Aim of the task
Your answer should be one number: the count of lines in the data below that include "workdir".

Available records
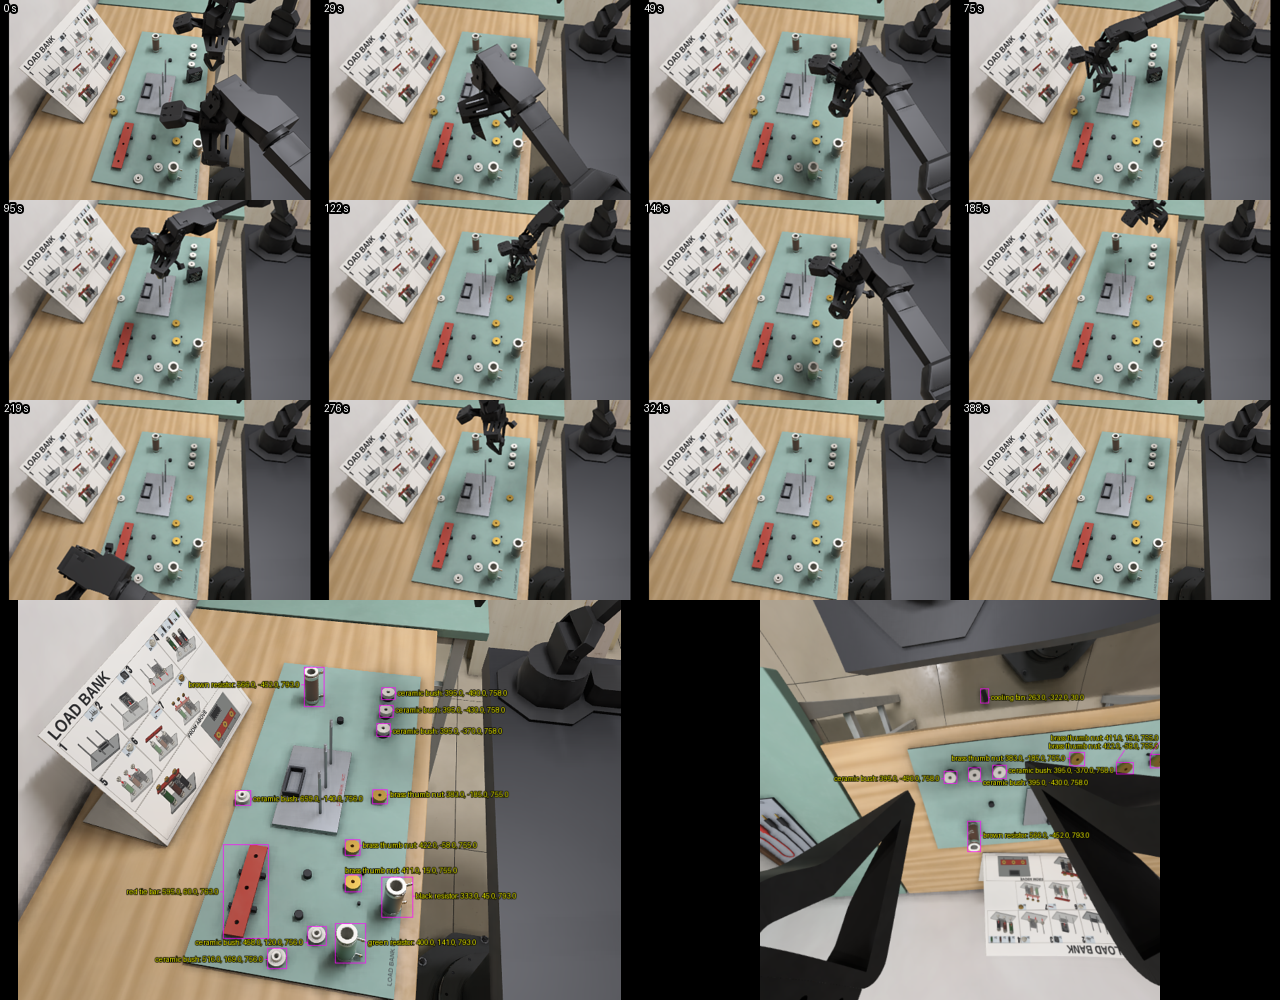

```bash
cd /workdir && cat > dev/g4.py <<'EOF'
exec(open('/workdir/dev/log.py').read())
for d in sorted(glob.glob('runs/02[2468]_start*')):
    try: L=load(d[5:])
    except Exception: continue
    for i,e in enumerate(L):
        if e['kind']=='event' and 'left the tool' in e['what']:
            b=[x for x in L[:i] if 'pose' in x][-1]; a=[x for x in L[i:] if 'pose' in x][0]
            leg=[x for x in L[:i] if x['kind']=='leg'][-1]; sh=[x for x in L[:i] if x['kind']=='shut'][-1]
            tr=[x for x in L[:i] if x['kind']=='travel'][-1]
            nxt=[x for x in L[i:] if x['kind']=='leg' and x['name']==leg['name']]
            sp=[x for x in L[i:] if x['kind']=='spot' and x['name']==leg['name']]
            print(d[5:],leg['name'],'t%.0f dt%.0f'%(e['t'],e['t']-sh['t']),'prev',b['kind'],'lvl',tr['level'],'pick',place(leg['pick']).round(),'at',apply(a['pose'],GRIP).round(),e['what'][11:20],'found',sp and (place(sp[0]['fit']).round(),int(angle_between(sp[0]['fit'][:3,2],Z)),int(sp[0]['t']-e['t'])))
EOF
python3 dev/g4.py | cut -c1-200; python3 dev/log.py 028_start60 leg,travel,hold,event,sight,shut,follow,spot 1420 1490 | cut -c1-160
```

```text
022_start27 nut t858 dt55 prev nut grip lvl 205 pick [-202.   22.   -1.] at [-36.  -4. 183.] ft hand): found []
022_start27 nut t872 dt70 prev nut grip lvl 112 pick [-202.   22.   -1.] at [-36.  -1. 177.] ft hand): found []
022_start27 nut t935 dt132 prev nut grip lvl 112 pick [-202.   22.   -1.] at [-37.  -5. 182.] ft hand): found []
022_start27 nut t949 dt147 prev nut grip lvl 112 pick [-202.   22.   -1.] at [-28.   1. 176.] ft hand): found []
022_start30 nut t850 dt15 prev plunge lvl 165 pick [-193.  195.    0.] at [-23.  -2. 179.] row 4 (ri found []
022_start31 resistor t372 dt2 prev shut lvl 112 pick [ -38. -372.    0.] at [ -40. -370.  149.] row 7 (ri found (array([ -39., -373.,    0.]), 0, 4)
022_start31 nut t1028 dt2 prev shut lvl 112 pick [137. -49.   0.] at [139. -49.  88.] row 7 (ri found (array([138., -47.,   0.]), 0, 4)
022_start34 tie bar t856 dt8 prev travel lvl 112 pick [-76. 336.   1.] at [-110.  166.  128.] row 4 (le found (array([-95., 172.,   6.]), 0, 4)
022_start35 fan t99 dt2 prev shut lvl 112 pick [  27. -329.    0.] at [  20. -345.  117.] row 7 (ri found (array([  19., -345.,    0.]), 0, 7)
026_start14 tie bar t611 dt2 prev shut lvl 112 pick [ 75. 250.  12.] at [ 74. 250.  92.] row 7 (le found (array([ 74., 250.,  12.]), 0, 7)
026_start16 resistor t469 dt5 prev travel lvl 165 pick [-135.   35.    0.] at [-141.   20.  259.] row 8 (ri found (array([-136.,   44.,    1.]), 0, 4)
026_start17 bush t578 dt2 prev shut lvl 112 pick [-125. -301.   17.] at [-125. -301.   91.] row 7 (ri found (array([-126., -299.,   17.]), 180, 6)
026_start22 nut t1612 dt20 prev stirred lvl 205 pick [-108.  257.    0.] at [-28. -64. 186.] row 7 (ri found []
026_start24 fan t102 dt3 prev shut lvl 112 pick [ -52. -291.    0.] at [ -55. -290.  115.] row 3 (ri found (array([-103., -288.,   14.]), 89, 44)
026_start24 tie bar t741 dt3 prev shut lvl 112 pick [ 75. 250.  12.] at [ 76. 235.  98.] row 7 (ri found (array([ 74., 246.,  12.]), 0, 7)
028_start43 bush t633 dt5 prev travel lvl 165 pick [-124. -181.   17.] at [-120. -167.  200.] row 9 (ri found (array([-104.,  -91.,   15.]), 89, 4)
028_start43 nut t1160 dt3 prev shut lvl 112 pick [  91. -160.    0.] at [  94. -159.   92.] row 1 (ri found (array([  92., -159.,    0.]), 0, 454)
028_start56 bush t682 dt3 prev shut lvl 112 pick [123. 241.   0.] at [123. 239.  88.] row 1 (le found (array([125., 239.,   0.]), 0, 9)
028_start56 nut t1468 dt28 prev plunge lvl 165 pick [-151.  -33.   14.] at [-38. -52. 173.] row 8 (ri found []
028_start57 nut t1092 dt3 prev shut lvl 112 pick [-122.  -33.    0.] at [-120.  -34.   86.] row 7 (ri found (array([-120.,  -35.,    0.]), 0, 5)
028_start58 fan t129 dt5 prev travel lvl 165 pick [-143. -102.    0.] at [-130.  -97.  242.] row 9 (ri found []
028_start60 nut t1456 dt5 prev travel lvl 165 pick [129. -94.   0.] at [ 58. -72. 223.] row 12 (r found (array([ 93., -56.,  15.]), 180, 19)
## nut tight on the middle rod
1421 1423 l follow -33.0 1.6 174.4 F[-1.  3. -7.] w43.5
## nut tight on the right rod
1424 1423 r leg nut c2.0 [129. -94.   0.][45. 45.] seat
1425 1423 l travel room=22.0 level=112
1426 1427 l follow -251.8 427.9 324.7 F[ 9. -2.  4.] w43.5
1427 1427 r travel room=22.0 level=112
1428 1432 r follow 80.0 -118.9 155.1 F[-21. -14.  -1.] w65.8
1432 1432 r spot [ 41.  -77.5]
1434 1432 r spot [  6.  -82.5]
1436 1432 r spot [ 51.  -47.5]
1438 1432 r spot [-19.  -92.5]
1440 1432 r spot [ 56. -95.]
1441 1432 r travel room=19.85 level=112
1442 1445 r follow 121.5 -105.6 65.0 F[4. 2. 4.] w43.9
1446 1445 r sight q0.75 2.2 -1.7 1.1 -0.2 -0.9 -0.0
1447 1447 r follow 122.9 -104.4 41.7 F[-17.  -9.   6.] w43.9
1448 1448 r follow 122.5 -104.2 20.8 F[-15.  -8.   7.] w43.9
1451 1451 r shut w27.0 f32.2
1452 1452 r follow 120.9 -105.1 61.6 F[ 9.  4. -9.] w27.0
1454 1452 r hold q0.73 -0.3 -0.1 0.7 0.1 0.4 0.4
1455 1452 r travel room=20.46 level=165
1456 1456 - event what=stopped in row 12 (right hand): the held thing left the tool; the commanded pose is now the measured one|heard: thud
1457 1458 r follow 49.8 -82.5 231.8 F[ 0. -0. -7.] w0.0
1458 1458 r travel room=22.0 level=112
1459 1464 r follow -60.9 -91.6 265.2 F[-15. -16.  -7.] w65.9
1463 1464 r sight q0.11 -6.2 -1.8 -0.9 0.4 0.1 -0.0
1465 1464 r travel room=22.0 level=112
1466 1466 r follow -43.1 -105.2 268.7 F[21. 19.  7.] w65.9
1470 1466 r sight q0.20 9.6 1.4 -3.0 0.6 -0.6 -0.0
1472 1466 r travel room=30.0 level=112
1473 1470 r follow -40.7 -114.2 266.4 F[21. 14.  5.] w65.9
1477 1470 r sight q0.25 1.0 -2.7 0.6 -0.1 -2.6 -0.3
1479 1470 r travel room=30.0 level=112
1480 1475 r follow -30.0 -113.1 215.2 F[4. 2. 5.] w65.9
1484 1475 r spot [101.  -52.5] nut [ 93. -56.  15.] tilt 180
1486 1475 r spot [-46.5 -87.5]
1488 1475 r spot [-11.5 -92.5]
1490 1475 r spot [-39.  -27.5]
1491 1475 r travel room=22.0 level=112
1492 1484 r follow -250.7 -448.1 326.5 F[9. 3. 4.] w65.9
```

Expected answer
2